Paylaş
On bir yeni adayla görüşmeye başlamış bir Avrupa Birliği'nin arkasından bakakalanlarımız, ağızlarından bir sözü düşürmüyorlar: ‘‘Tarihi tren kaçtı!’’
Nasıl bir trenin kaçtığını anlamak için, son vagonlara atlayabilmiş olanlardan tren daha kalkar kalkmaz neler istendiğine şöyle bir bakmak gerekir: Litvanya'dan tek nükleer santralını sökmesi, Slovakya'dan Macar azınlık için Macarca temel eğitim hakkının tanınması, Estonya ve Letonya'dan da bu ülkelerde yaşayan bütün Ruslara vatandaşlık verilmesi isteniyor.
Hem de kimler istiyor?
En başta, 1913'ten kalma kan esasına dayalı ırkçı bir vatandaşlık yasasının değişmesini daha geçen hafta kendi meclislerinde reddeden Almanlar!

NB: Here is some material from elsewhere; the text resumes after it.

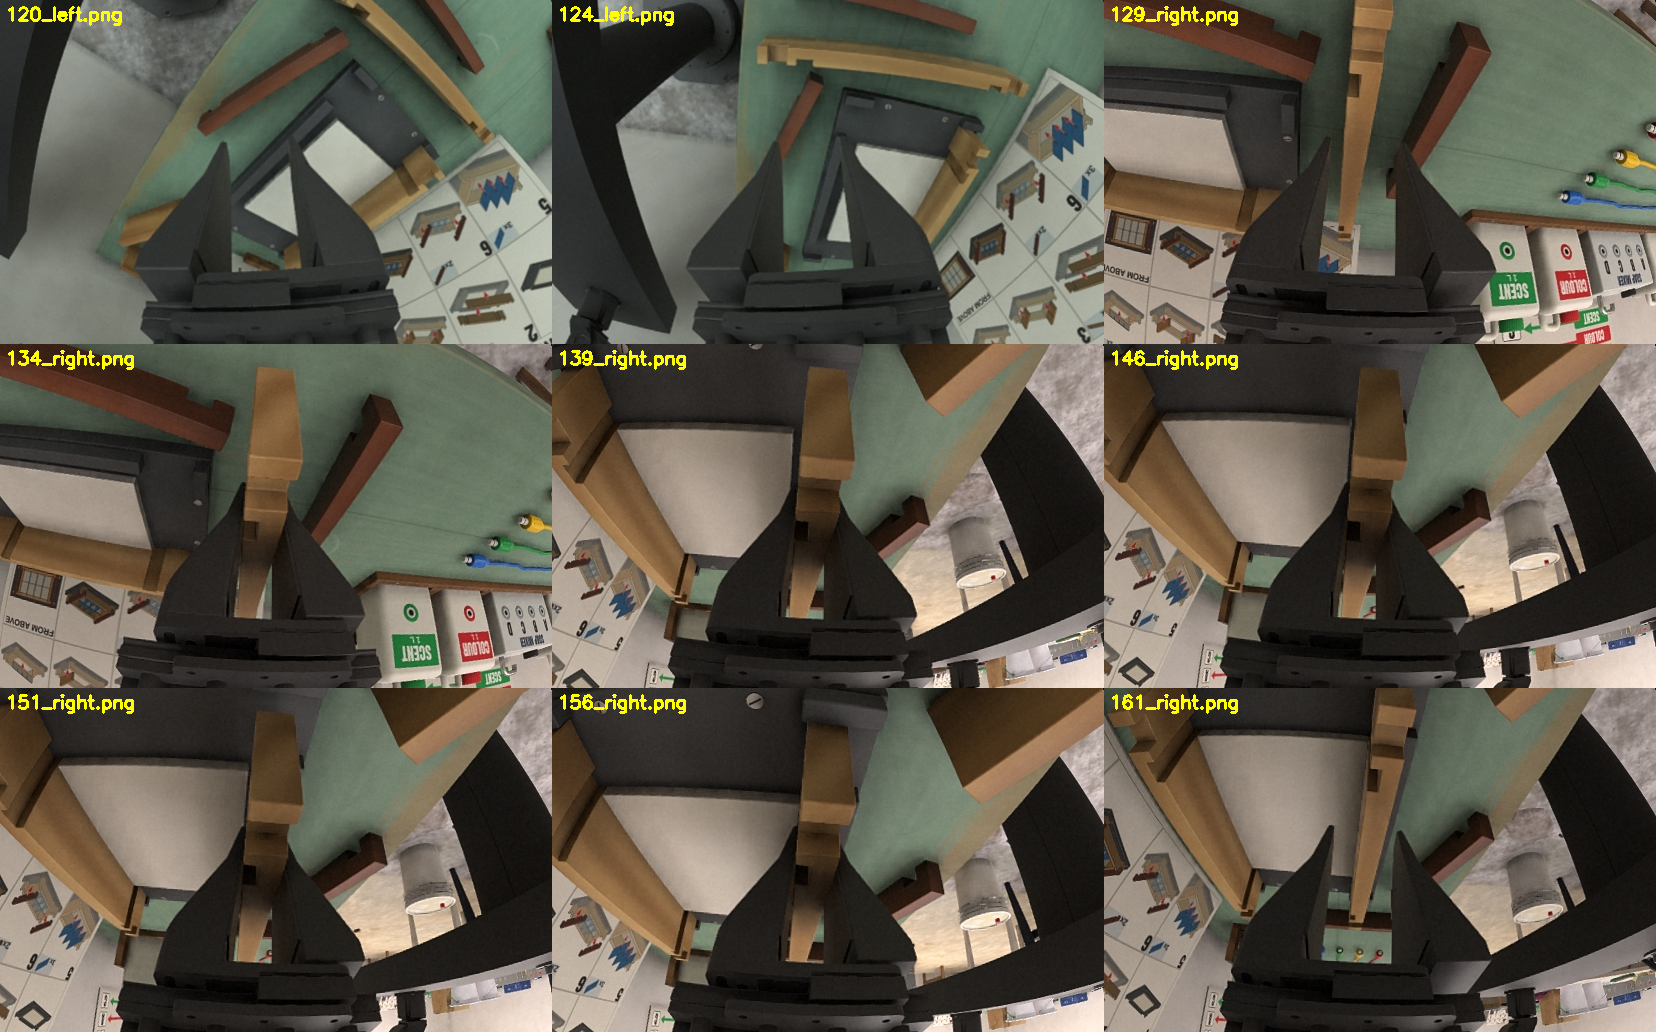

Türklere vatandaşlık vermemek için binbir kural ve engel yaratan Bonn, iki yüzyıl önce gidip Rusya'ya yerleşen ve ‘‘Aussiedler’’ denen kendi ırkdaşlarını şipşak vatandaş yapıverdi. Üstelik, Türklere çifte vatandaşlık tanınmazken, bu Aussiedler'lerin bir milyon 800 bini hâlâ çifte vatandaş durumunda. Neymiş? Rus vatandaşlığından ayrılma formaliteleri için paraları çıkışmamışmış!
Hani, uçuruma yuvarlanan treni ya da düşen uçağı son dakikada kaçırdıkları için sağ kaldıklarına sevinenler vardır; onlar gibi siz de, böylesine bir çelişki, çıkar ve çifte standart trenini kaçırmış olmanıza sevinmez misiniz?
Şimdi, peronda baş başa kaldığımız bir Gümrük Birliği var.
Hiç olmazsa, onun işlemeyen yanlarını işletmek, ödemesi gereken paraları Avrupa'ya ödetmek gerekiyor.
Bir de, Kuzey Kıbrıs'ın ticaretine koyduğu insafsız engelleri kaldırtmak.
Geçen gün KKTC ile ilk Ortaklık Konseyi sonrasında yayınlanan bildiriye bu son konuda kesin ifadelerin konamayışı üzücüdür. Bir gün öncesinde ‘‘Uğrunuza savaşı dahi göze alırız!’’ diyenlerin, ertesi gün, Gümrük Birliği'ni Kıbrıs Türkleri lehine zorlamak için Avrupa'yla becelleşmekten bile çekinir gözükmesi Lefkoşa'da edilen sözlere kolay bir ‘‘show’’ görüntüsü vermiyor mu?
O Gümrük Birliği'nde, ‘‘Rumlarla müzakerelerin, Türkiye'nin 1995'te kabullenmesi üzerine gerçekleştirildiği’’ geçen salı Avrupa'da bir kez daha söylenmiştir. Milliyet'in Brüksel muhabiri Ahmet Sever, açılış töreninde İngiliz Dışişleri Bakanı Robin Cook'un böyle konuştuğunu bildiriyor.
Bu durumda, ‘‘Türkiye'nin dışlandığı birliğe Kıbrıs'ın girmesini kabullenemeyiz’’ yahut ‘‘Güney Kıbrıs'ı meşru devlet sayan bir Avrupa Birliği ile Gümrük Birliği imzalamış saymıyoruz kendimizi’’ biçimindeki itirazlar böyle bir ‘‘razı oluş’’ karşısında bütün ağırlığını kaybediyor. Şimdi o günkü sorumluların, yani Çiller ve Karayalçın'ın, ‘‘Cook doğru söylemiyor; biz zımni muvafakat bile vermedik’’ diye herkesin ve özellikle Avrupa'nın duyabileceği resmi bir yalanlamaya gitmeleri gerekmez mi?
Hele bütün bunlar, ‘‘Tam üyelik vagonuna geçişin son adımıdır’’ diye sunulan, ama Türkiye'yi Avrupa'nın marşandiz katarından başka şeye bindirmemiş olan bir Gümrük Birliği uğruna yapılmışsa, vebal çok büyüktür.